The threesome trek and reach the banks of the holy Ganga. The sages living there receive them with a deep love and affection and rejoice in Sri Rama’s divine beauty with unquenchable longing –
கதிர் கொள் தாமரைக் கண்ணனை, கண்ணினால்,
மதுர வாரி அமுது என, மாந்துவார்.
They devoured, with their eyes, the lotus eyed Sri Rama, like they would (greedily) drink the divine nectar.
The sages invite the three to have a bath in the Ganga and have food with them. Rama, holding Sita’s hands, wades into the holy waters of Ganga – made holy by Brahma washing His (Sri Maha Vishnu’s) feet with that same water. (A very interesting metaphor comes up!)
மங்கையர்க்கு விளக்கு அன்ன மானையும்,
செங் கை பற்றினன், தேவரும் துன்பு அற,
பங்கயத்து அயன், பண்டு, தன் பாதத்தின்,
அம் கையின் தரும் கங்கையின் ஆடினான்.
Holding the pink-tinted lovely hands of Sita, the beacon for all womanhood, and to the relief of Devas from all their travails, Sri Rama bathed in the holy Ganga.
Ganga’s holiness derives from Brahma washing the foot of Thrivikrama reaching the heavens (while scaling the second foot of space granted to Him by Maha Bali), with the water from his Kamandala (water receptacle); which flow became – according to Vishnu Purana – the holy river of Ganga.
As he bathed in the Ganga with his matted hair, Kamban sees in Rama, an image of Lord Shiva who has matted hair as well and wears Ganga in that hair-lock.
As Sita bathes, Ganga shed the frangrance she carried from the various floral crowns of Lord Shiva - எருக்கம் பூ = crown flower (Calotropis gigantean) and கொன்றை = cassia fistula (endemic in the “mullai” (forest) land of the Thamizh land division) – and acquired, instead, the intoxicating fragrance from the lustrous hair of Sita.
Sita bathing in the Ganges brought back (for Kamban) the scene of Sri Maha Lakshmi rising from the churn of Thirupparkadal.

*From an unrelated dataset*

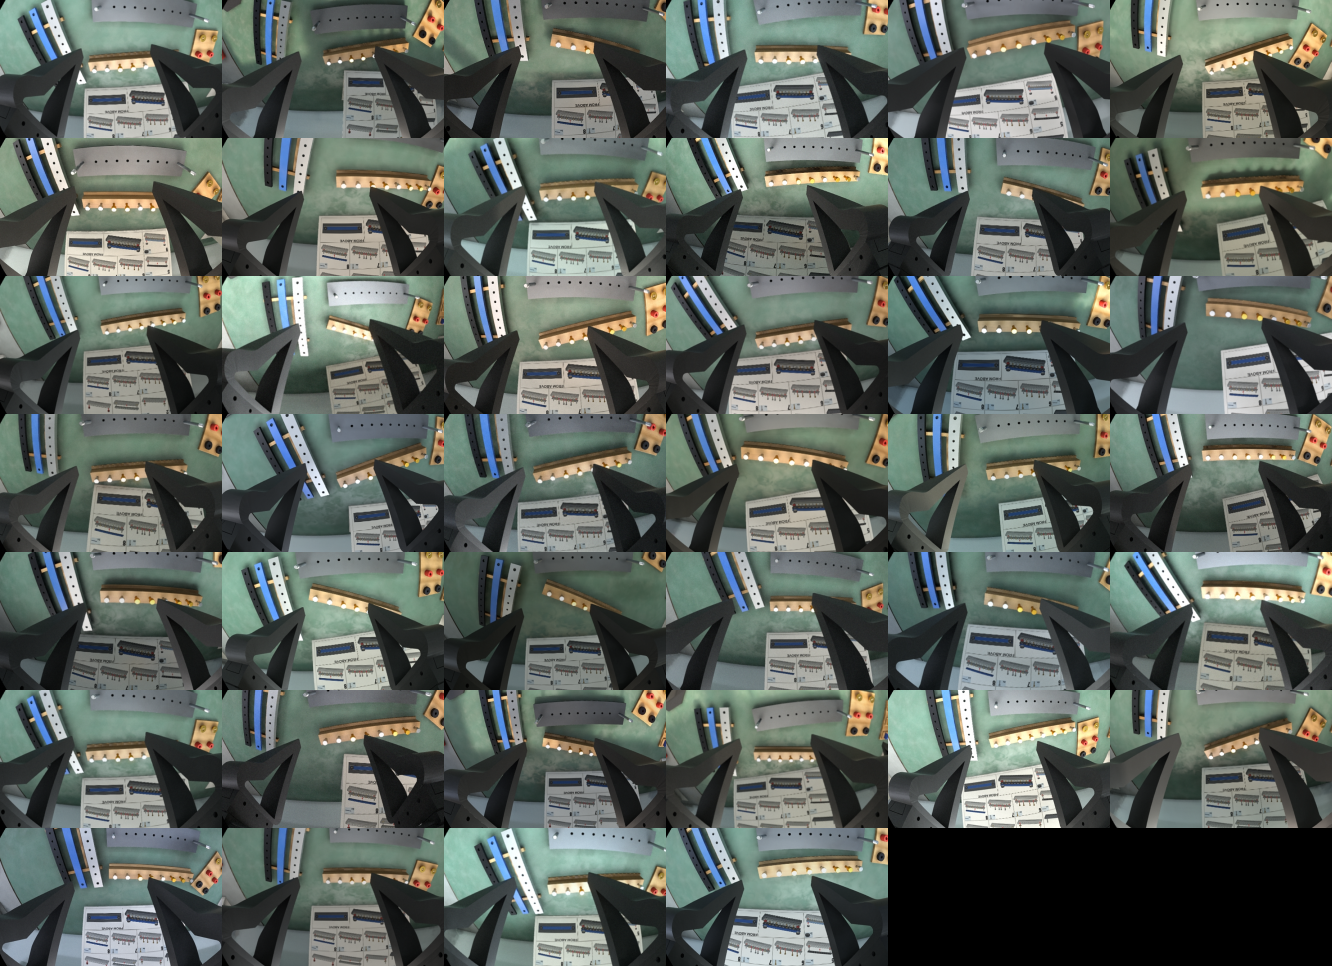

வால் நிற வெள்ளத்து, முழுகித் தோன்றுகின்றாள், முதல் பாற்கடல் -
அழுவத்து அன்று எழுவாள் என
Here is another of Kamban’s riveting allegory:
Ganga of yore had been blessed only to wash the lotus feet of Sri Maha Vishnu. Today, she caresses His whole Self. Would this world, washed by this exceptionally sanctified Ganga, encounter hell-like despair at all henceforward?
ஐயன் மேனி எலாம் அளைந்தாள், இனி,
வையம் மா நரகத்திடை வைகுமே?
The three of them, after bathing in the Ganga and oblations, accept the hospitality of the sages and partake of the love-filled food offered by them.

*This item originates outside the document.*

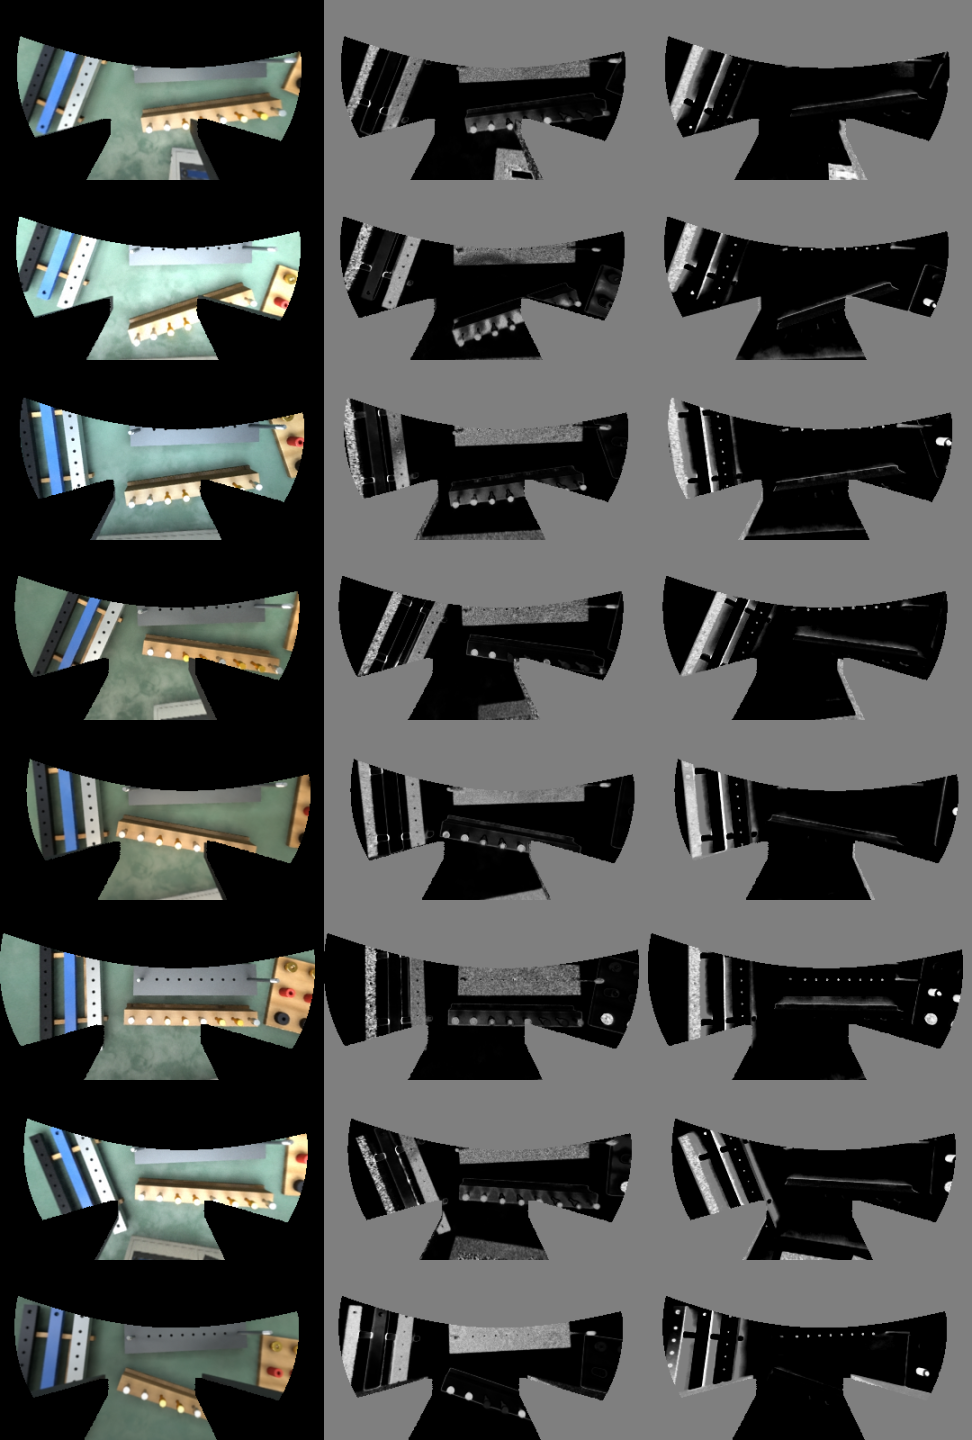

Kamban presents Guha, the chieftain lording over the banks of the Ganga, in eight riveting verses. Let us pick just one:
ஊற்றமே மிக ஊனொடு மீன் நுகர்
நாற்றம் மேய நகை இல் முகத்தினான்,
சீற்றம் இன்றியும் தீ எழ நோக்குவான்,
கூற்றம் அஞ்சக் குமுறும் குரலினான்.
Guha, thriving on meat and fish and carrying along with him that odour, with a smile-less face, with eyes that spit fire even when not angry, with a voice whose rumbles that made even the God of Death tremble.
Guha approaches the place where Rama, Sita and Lakshmana had arrived. He announces himself to Lakshmana. ‘தேவா! நின் கழல் சேவிக்க வந்தனென் நாவாய் வேட்டுவன் நாய் அடியேன்” I am a tribal who runs the boat service here; I have come to pay obeisance at your feet.”